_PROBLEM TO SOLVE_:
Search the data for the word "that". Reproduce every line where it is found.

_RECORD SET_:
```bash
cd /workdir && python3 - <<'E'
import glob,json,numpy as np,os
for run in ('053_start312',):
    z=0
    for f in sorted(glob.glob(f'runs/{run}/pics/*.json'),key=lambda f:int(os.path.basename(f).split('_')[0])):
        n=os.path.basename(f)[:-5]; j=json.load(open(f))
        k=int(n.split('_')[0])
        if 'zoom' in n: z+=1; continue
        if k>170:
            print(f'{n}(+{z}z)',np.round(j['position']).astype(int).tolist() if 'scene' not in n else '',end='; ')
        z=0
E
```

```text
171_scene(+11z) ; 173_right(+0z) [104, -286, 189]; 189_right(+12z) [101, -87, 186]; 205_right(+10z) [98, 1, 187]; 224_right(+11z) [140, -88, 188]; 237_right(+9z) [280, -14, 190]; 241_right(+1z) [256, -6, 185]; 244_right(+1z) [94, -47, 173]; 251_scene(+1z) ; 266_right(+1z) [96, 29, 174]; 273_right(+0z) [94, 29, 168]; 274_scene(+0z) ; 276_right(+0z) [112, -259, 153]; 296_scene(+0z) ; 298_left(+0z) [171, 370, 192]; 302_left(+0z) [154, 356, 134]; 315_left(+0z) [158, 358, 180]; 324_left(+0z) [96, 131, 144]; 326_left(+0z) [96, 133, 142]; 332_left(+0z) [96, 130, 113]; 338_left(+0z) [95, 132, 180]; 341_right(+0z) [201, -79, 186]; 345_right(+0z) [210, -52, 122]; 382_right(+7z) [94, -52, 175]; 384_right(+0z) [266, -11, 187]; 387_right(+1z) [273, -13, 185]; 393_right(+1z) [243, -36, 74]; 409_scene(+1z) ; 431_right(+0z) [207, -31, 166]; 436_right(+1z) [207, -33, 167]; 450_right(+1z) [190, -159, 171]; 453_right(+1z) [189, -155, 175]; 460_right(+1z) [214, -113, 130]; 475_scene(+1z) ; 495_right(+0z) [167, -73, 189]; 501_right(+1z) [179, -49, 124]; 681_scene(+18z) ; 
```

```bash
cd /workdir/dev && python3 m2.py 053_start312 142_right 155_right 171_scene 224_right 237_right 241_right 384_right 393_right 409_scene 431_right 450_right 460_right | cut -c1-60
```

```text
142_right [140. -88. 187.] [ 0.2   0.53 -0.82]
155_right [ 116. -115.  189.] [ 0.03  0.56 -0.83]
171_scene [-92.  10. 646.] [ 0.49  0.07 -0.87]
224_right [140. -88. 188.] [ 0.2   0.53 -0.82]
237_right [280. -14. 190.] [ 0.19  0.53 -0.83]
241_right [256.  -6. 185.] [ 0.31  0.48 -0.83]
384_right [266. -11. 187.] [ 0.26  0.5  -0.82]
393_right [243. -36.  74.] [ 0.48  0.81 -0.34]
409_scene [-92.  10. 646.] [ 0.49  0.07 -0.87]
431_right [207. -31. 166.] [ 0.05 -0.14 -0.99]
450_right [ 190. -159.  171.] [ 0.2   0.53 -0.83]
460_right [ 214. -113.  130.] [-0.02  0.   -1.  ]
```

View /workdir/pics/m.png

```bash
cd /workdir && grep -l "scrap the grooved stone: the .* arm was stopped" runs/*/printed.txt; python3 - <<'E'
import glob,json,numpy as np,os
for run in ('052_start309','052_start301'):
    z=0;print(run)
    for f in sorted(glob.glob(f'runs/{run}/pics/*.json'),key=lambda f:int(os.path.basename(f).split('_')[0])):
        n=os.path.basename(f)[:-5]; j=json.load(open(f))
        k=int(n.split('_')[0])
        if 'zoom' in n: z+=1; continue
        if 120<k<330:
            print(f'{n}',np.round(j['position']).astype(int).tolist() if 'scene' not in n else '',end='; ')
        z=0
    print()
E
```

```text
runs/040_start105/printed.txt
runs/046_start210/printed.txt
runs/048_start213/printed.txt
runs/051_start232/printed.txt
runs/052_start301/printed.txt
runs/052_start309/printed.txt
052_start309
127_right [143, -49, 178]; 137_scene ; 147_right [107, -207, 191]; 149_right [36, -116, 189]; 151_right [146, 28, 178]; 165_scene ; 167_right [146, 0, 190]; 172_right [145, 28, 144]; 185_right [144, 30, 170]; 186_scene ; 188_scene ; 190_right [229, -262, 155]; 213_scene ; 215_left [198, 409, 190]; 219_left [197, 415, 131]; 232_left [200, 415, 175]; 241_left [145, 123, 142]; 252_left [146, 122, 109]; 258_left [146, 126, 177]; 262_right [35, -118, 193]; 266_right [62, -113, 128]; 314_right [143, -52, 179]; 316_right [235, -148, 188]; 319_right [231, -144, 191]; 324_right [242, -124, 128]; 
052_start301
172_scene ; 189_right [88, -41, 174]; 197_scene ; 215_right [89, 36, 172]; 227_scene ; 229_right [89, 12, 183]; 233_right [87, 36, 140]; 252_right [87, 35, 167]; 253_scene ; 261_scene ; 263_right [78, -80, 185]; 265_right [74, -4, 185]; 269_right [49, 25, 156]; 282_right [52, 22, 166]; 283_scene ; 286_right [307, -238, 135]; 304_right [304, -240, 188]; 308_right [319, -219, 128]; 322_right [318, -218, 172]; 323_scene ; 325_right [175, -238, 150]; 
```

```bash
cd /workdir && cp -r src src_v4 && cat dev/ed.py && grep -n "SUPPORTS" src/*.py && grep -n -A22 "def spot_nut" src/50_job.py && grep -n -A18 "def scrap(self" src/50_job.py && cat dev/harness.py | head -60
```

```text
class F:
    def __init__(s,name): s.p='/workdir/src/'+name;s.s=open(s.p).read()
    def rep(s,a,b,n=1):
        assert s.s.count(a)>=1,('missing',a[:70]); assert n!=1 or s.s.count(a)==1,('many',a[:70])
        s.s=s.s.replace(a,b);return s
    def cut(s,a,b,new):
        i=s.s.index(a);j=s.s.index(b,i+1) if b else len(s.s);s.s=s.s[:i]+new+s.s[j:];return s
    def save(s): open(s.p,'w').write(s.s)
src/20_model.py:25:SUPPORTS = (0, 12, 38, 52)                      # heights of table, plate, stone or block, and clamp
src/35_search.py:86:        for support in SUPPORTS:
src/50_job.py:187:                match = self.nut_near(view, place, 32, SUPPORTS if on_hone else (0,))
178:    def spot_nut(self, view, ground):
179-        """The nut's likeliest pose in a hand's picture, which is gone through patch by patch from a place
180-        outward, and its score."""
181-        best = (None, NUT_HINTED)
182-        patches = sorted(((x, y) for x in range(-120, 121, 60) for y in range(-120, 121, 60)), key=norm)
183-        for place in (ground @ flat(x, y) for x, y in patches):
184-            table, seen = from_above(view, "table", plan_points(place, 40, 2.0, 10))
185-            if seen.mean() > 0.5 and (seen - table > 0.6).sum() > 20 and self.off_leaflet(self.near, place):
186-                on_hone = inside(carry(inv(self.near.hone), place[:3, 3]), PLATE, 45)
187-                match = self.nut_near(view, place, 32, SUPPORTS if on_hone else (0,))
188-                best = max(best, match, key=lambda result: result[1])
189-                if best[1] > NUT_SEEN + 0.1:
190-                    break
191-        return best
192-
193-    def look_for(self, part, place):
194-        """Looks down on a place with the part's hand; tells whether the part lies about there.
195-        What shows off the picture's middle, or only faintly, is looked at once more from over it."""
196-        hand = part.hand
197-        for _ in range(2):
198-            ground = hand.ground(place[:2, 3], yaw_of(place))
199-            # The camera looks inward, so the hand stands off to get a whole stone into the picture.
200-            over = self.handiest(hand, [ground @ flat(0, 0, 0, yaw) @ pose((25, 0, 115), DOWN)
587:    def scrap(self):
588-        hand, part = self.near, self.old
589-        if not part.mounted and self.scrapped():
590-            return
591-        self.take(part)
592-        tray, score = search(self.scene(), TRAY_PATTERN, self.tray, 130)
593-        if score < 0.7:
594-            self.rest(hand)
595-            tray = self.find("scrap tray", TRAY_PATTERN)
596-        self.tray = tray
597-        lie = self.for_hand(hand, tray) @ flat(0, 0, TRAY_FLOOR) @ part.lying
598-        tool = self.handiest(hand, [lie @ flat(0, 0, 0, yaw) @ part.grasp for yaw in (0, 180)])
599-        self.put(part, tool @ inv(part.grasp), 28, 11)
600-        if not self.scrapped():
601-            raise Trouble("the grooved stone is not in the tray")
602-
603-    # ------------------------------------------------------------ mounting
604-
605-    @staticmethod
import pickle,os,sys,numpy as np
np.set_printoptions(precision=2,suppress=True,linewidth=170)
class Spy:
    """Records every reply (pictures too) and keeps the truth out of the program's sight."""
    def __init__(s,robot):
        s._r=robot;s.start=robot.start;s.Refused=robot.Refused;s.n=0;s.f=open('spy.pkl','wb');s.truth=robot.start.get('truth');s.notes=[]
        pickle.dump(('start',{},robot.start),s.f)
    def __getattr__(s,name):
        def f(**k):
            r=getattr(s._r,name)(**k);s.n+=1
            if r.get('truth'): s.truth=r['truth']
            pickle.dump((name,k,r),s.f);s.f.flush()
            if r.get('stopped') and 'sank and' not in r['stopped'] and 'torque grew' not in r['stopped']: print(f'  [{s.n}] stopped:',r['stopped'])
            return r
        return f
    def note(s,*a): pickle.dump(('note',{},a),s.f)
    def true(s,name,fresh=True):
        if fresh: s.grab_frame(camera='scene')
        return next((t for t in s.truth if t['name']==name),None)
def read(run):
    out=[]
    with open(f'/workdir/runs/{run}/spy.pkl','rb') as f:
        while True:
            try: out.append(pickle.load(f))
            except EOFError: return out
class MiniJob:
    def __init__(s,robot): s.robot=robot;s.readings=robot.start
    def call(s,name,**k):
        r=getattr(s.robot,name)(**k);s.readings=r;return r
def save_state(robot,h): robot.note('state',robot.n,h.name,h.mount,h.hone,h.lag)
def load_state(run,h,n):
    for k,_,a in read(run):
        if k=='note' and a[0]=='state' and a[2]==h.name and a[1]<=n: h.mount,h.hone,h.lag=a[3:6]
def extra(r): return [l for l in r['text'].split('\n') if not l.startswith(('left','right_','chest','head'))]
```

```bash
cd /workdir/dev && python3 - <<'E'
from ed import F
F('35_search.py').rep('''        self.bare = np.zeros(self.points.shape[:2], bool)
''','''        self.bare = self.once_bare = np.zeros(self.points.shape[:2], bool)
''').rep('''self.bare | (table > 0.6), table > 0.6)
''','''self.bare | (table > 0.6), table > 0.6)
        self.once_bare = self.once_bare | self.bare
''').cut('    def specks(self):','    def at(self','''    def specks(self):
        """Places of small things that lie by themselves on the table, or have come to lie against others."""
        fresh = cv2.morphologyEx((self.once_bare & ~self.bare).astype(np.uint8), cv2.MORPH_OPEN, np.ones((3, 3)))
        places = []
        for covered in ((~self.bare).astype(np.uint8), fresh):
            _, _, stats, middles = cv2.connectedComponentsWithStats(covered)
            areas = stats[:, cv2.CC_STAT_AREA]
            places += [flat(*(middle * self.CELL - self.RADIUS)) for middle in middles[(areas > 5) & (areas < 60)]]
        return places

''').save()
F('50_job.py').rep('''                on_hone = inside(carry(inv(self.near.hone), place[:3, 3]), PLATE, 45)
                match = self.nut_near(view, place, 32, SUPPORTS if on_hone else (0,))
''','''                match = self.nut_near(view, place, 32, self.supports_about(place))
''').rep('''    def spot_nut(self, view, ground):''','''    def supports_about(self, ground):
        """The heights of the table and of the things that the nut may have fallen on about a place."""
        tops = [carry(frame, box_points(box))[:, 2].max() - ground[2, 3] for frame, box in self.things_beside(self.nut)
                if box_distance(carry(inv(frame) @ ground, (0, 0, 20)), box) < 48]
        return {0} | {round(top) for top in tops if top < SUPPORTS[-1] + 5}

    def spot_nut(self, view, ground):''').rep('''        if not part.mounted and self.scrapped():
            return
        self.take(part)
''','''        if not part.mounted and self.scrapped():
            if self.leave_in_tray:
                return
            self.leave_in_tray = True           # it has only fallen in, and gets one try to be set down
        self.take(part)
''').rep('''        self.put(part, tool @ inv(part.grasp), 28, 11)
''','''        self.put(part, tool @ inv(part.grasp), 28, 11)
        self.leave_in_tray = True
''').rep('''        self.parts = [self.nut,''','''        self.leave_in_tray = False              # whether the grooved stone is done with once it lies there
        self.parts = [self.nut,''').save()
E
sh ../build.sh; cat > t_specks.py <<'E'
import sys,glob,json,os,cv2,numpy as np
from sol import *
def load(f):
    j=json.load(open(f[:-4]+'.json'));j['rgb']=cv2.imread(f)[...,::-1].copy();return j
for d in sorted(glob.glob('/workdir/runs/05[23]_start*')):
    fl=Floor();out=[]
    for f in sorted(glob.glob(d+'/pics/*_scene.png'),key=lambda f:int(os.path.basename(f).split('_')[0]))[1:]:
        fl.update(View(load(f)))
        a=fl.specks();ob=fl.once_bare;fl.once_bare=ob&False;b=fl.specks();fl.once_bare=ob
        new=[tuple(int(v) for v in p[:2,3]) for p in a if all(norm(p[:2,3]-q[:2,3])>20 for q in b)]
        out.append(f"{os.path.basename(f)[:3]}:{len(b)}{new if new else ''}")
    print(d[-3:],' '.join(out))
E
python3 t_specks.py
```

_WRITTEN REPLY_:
        """Places of small things that lie by themselves on the table, or have come to lie against others."""
        """The heights of the table and of the things that the nut may have fallen on about a place."""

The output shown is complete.